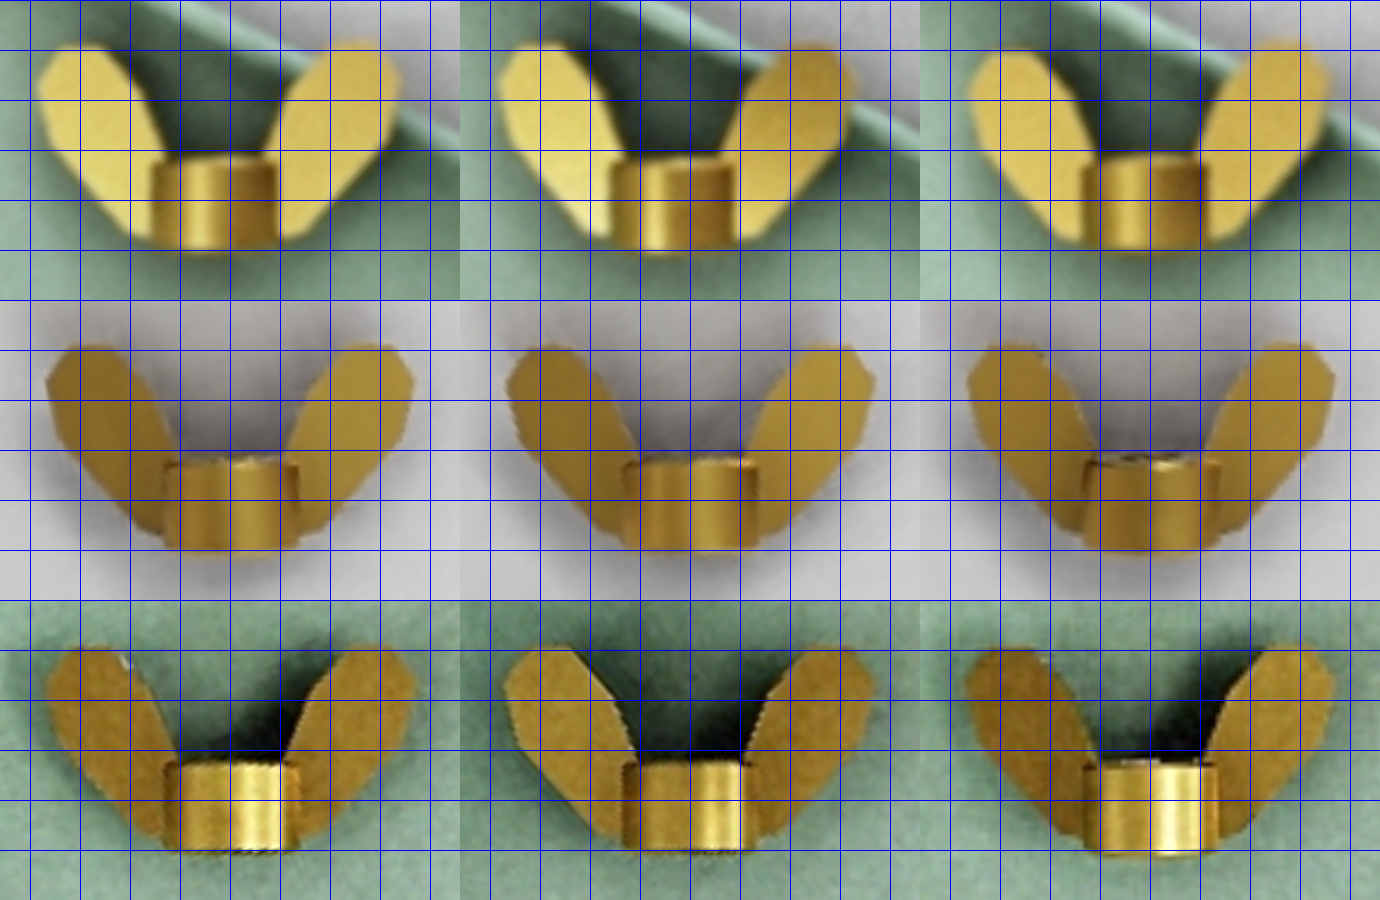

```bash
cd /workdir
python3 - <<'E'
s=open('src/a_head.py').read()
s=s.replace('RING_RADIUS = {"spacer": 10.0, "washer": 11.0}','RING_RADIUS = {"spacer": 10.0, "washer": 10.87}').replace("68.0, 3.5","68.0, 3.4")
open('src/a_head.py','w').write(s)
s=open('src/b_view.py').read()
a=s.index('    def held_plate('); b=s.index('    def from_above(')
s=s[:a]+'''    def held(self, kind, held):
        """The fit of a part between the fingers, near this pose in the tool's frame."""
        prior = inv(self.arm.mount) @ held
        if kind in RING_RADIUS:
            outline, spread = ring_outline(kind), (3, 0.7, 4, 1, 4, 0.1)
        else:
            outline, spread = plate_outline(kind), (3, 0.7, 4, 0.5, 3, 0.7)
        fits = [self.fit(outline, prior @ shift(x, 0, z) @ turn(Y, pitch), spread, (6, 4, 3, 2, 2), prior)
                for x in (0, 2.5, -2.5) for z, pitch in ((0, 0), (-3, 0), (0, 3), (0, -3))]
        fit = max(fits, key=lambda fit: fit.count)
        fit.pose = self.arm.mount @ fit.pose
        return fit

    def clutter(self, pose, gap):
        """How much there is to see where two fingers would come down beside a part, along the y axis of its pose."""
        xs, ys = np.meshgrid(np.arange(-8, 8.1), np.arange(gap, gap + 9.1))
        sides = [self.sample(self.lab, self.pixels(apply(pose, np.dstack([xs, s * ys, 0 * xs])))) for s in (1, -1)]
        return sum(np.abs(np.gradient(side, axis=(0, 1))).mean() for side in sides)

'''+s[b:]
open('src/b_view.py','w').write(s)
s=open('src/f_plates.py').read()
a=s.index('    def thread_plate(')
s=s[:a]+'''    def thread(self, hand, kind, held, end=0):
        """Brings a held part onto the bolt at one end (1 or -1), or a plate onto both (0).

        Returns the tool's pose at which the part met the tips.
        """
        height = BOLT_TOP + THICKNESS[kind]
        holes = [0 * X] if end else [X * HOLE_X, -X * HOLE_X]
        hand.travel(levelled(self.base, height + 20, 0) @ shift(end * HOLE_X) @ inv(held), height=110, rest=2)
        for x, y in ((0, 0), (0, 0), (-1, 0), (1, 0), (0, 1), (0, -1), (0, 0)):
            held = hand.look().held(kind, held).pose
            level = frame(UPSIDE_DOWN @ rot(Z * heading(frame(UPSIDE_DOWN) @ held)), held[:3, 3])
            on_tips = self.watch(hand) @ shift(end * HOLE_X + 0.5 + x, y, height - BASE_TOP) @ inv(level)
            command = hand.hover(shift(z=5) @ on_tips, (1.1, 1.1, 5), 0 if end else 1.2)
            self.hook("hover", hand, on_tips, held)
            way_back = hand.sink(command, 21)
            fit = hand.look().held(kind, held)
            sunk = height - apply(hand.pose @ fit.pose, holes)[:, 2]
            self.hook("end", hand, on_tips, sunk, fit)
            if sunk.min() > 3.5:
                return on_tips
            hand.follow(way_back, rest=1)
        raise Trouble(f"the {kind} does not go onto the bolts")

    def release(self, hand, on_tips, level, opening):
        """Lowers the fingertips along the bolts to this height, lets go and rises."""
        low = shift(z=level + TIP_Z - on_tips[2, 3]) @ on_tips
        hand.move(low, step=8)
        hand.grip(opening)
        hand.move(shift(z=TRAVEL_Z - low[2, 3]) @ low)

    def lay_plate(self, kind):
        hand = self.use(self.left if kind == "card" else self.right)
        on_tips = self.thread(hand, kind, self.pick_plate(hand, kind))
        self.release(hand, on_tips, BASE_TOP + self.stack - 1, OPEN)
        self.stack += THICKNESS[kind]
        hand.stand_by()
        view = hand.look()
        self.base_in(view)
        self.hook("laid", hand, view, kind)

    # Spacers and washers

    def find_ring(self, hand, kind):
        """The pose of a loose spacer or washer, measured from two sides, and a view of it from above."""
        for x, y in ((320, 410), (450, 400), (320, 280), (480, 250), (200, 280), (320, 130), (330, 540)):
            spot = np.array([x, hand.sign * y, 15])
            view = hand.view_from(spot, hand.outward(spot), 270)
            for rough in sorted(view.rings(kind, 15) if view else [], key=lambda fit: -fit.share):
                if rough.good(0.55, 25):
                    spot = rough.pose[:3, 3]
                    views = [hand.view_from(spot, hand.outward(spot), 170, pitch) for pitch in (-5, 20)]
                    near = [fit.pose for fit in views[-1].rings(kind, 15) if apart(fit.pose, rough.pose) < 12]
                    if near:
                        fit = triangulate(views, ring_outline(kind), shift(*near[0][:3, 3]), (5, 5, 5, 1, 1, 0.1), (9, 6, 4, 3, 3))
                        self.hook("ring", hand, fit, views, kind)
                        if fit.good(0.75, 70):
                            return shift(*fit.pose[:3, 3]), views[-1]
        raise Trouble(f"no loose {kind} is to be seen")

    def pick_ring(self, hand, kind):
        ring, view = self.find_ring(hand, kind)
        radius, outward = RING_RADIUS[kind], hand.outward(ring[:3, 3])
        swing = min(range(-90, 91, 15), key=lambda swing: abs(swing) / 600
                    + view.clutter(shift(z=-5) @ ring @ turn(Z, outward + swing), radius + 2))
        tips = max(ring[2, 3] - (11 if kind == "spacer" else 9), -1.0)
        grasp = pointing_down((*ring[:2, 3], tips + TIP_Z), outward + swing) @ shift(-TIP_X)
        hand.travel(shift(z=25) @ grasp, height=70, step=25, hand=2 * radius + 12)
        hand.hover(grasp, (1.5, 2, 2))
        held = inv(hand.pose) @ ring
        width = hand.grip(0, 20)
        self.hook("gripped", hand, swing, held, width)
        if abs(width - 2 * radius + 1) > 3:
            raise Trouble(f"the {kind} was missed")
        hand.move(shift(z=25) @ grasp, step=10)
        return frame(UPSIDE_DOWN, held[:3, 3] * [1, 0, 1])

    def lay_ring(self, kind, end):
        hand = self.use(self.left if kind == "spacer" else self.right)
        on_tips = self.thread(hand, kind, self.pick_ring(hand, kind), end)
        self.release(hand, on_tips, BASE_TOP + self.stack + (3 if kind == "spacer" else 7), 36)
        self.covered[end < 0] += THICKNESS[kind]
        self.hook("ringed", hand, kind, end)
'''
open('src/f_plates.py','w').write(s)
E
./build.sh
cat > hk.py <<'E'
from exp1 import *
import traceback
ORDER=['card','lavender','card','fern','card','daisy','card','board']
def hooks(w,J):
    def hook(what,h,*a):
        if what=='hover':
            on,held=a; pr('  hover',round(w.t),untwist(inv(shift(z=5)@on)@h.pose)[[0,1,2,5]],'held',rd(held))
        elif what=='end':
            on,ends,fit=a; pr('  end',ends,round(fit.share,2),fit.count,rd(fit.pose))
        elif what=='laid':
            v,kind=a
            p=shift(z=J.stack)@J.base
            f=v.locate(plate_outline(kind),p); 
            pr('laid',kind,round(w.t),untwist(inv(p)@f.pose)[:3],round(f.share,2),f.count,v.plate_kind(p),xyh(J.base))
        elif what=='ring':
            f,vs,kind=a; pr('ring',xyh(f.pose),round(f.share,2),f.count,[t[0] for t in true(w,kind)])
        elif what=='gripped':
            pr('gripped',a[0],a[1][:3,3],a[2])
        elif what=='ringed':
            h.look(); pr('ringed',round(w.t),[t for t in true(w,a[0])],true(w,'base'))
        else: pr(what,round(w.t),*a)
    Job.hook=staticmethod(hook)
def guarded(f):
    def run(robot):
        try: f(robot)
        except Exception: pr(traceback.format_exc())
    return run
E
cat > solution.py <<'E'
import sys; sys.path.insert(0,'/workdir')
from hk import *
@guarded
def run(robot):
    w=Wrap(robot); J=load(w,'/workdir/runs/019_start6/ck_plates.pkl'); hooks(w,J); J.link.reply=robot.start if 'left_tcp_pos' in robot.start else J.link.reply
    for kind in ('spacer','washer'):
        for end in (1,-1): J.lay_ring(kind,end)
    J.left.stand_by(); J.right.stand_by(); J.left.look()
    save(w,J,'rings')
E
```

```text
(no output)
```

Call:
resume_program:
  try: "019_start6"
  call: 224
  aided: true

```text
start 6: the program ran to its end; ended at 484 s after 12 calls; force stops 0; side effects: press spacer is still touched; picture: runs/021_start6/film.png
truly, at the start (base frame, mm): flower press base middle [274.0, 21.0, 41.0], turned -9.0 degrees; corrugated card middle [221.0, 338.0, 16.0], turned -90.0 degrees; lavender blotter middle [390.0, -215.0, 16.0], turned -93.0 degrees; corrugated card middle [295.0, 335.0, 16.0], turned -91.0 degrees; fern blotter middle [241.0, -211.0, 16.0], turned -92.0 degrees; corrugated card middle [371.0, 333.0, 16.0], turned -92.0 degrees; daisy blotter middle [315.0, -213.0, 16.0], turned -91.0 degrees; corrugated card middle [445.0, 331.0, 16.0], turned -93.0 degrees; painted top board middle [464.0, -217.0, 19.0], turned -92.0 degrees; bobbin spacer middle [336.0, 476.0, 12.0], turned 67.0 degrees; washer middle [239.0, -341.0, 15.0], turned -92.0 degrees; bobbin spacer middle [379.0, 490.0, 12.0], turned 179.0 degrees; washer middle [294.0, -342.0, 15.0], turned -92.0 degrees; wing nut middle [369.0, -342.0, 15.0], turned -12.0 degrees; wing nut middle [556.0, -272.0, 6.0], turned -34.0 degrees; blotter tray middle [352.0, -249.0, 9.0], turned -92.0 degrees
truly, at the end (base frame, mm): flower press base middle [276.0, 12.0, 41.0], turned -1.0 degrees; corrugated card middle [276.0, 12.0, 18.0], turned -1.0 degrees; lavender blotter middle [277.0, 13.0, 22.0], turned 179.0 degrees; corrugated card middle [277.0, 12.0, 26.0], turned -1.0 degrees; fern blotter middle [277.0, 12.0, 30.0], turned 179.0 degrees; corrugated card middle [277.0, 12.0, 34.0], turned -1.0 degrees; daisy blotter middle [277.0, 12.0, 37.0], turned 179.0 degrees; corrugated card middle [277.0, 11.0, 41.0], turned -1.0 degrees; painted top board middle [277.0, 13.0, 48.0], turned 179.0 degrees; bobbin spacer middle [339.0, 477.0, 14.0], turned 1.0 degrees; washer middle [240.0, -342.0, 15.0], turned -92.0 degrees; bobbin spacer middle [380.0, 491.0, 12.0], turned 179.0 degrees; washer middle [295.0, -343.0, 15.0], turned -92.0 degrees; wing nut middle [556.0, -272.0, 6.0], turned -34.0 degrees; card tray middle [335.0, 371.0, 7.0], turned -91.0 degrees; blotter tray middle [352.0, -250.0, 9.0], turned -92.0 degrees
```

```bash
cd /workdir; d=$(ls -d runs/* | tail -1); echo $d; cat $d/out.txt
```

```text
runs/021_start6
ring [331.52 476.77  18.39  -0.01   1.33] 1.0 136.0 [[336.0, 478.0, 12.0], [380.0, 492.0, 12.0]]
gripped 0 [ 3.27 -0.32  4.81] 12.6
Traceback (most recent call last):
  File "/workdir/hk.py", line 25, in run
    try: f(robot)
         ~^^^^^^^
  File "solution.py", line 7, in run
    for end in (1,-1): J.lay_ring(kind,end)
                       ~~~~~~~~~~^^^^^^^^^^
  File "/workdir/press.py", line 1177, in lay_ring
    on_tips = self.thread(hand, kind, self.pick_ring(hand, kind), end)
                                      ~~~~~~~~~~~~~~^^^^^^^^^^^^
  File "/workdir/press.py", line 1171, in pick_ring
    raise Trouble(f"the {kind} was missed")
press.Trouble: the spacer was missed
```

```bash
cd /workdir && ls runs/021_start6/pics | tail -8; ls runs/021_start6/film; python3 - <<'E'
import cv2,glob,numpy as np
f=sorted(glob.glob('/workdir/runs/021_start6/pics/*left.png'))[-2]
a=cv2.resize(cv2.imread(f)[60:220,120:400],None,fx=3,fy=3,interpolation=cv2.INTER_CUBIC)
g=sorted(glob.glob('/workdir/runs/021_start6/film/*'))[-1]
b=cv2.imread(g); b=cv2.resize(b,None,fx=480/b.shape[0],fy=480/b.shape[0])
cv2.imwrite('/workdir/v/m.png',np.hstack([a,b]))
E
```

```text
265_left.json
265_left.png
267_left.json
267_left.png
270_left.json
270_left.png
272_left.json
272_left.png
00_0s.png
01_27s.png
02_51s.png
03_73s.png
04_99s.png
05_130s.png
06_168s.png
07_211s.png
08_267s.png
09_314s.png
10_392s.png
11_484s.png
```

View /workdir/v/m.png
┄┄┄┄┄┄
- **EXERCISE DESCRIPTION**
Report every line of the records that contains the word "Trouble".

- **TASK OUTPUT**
        raise Trouble(f"the {kind} does not go onto the bolts")
        raise Trouble(f"no loose {kind} is to be seen")
            raise Trouble(f"the {kind} was missed")
    raise Trouble(f"the {kind} was missed")
press.Trouble: the spacer was missed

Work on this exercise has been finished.